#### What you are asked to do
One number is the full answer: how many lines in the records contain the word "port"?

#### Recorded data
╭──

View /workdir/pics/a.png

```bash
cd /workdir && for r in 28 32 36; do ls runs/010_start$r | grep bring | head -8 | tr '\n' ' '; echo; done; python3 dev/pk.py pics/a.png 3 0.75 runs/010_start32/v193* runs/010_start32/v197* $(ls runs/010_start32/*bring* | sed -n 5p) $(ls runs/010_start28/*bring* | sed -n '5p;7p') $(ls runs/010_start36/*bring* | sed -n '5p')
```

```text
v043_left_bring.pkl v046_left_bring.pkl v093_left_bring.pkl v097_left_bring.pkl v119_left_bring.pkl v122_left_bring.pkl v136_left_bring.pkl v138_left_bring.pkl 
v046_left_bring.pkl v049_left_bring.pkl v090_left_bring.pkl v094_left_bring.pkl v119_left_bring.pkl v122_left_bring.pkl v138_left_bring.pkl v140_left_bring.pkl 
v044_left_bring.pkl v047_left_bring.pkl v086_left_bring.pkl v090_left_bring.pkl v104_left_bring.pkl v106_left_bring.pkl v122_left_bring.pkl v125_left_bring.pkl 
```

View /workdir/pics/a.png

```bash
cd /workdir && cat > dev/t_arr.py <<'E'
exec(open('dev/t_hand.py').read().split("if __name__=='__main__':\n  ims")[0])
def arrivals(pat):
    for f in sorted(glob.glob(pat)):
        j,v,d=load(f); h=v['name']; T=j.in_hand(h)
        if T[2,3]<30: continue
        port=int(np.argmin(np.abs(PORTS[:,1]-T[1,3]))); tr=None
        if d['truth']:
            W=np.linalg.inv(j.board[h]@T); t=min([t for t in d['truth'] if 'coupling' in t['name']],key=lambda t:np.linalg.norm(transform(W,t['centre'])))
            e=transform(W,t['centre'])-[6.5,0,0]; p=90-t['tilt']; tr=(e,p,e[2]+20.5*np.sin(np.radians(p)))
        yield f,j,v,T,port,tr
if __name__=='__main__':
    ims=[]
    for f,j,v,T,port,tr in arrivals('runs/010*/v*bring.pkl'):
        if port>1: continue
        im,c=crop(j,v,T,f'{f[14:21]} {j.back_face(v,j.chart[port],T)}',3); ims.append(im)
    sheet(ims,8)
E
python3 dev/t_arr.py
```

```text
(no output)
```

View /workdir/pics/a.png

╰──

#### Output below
5